Is it necessary to prove that only this primary, ontological, and epiphanic meaning of the concept of a symbol is applicable to Christian worship? Not only is it applicable, but it is inseparable from it. For its very essence consists in overcoming the dichotomy between reality and symbolism as non-reality, revealing reality itself as the fulfillment of the symbol, and the symbol as the fulfillment of reality.

Christian worship is symbolic, first, because the world itself, all of creation, is symbolic and mysterious, and second, because the very essence of the Church, its mission ‘in this world,’ is to fulfill this symbol, to realize it as the ‘truest reality.’ Thus, a symbol reveals the world, man, and all creation as the matter of a single all-encompassing sacrament” [23, 233–234].

Thus, the entire universe, all of God’s creation—this “universal Adam”—is a single symbol, but it is a symbol only insofar as it was created in Christ (Christ is the Symbol of symbols), only insofar as it was originally destined to be fulfilled as the Flesh of Christ, to be fulfilled in Theosis.

The Cross of Christ, His Crucifixion and Resurrection, is the epiphany and revelation of Divine Grace, Divine Love (Agape), the true nature of God’s relationship to His creation, and the sign pointing to the Mystery of Divine Life. The liturgy of the ancient Church led the world to this mystery, it brought people into communion with it through the Eucharist. The Eucharist revealed “all generations of Adam” as bearers of the image of Ineffable Glory and united them to the Archetype—Christ, the Word made flesh (thereby enabling the creature to partake of the Divine). Christ, the Word, who was with God and who is God (John 1:1).

And the Word, made Flesh—Christ, the One of the Trinity—according to Tradition, blessed the world with an open gesture, the two-finger sign.

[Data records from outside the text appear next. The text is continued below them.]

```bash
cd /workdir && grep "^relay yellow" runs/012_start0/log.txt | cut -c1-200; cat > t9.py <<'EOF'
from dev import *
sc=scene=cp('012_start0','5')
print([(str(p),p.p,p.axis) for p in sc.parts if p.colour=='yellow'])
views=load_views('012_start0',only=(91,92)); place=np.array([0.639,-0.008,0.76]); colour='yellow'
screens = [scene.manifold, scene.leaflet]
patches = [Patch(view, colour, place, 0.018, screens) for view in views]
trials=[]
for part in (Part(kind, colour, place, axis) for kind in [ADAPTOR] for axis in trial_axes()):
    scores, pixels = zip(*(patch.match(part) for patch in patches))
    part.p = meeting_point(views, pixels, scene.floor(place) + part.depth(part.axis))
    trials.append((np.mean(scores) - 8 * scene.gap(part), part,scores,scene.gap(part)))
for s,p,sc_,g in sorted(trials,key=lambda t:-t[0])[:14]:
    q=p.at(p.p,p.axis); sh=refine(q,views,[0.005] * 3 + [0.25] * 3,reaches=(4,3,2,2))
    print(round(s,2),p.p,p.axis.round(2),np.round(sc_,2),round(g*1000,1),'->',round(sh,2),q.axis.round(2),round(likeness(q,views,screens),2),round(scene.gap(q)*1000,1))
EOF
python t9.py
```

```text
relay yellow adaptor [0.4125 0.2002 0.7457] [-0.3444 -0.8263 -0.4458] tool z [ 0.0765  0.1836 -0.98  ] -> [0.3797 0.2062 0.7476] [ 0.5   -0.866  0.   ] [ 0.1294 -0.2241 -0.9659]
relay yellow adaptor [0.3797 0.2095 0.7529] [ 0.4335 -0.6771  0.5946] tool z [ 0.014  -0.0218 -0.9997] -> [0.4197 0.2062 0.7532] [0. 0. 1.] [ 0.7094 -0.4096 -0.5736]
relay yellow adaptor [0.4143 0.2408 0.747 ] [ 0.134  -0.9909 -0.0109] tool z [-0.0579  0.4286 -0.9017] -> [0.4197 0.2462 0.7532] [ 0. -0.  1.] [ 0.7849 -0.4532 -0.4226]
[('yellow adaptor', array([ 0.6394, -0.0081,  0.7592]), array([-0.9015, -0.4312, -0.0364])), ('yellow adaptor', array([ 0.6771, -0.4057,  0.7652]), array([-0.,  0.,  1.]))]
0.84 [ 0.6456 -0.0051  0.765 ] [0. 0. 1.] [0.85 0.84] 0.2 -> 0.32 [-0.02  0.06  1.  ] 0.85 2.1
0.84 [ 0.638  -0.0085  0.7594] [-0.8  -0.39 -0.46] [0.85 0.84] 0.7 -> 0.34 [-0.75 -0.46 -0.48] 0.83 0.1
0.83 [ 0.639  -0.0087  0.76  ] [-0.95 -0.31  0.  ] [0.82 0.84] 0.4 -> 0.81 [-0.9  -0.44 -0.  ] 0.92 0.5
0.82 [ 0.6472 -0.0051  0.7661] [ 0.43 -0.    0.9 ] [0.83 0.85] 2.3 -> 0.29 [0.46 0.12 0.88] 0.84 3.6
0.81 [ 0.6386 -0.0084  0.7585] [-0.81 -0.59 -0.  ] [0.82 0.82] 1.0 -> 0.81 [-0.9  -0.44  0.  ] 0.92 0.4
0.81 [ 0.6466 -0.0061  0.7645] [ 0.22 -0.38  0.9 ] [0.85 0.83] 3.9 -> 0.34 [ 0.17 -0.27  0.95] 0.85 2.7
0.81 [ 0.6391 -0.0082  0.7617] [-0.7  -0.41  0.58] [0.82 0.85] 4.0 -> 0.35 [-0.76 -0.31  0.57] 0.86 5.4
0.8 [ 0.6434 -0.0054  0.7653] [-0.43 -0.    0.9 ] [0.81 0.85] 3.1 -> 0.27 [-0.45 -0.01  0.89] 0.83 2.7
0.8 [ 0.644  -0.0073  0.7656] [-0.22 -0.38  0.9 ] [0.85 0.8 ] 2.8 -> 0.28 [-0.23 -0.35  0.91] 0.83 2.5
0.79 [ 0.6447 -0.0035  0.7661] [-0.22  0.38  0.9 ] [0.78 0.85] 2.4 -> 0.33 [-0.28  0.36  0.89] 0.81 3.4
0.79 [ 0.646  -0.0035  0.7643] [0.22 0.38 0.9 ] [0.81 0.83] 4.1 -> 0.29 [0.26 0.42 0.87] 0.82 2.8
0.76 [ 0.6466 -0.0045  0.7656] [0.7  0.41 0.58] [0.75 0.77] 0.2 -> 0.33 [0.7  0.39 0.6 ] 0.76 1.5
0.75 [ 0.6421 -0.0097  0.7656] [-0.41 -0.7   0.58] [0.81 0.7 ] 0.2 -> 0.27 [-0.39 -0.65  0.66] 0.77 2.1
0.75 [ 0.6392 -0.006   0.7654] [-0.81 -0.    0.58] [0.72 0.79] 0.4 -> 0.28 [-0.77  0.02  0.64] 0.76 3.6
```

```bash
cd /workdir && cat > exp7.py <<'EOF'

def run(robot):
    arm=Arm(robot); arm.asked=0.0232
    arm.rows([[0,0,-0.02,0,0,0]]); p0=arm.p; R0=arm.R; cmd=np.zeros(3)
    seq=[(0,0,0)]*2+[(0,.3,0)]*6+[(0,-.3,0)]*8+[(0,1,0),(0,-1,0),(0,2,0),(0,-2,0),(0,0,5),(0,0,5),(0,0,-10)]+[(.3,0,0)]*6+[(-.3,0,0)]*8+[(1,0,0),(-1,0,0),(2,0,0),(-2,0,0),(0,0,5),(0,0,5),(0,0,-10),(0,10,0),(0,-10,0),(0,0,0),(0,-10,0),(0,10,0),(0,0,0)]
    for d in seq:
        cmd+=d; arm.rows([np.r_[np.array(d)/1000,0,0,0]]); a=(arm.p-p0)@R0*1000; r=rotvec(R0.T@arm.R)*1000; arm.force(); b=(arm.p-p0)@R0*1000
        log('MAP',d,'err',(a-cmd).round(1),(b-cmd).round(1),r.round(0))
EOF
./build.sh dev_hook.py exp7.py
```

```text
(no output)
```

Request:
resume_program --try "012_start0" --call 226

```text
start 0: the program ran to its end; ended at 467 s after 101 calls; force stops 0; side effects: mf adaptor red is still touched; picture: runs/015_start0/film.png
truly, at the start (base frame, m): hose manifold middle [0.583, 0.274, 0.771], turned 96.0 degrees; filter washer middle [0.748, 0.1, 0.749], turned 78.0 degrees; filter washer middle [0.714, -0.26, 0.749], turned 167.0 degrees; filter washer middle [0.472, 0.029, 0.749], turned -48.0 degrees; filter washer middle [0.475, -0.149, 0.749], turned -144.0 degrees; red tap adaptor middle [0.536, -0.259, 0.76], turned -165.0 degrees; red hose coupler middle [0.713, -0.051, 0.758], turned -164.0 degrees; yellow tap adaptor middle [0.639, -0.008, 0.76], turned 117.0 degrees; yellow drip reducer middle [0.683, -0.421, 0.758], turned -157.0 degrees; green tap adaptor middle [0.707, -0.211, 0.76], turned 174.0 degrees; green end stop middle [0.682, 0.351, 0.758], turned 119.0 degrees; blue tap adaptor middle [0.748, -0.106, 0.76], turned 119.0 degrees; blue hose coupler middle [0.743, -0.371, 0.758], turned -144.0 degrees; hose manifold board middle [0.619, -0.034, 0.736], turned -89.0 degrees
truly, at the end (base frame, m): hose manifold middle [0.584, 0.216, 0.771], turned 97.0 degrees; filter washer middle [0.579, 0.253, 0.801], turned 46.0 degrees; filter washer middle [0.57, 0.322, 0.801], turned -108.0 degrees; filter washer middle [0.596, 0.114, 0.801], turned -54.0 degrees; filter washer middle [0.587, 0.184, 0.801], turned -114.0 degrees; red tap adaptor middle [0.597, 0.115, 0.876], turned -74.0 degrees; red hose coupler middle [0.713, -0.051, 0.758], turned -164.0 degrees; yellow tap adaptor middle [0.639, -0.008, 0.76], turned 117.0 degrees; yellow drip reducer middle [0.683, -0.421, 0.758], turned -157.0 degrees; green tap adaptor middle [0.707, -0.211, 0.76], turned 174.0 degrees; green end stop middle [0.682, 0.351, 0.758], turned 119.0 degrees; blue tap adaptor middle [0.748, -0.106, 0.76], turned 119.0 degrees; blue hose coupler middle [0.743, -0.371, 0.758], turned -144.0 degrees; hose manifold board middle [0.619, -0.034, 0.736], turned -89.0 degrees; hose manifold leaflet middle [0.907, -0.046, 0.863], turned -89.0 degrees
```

Therefore, the ancient Church had no need for “representational” symbols, because the symbol—the single epiphanic and ontological symbol in Christ—was the entire liturgy (which encompassed everything: architecture, iconography, ritual, and the Church’s teaching). And by participation in this liturgy, the whole world, in which the Church resided—like a priest in his parish (to use Fr. Schmemann’s fitting expression)—was also a part of this great symbol.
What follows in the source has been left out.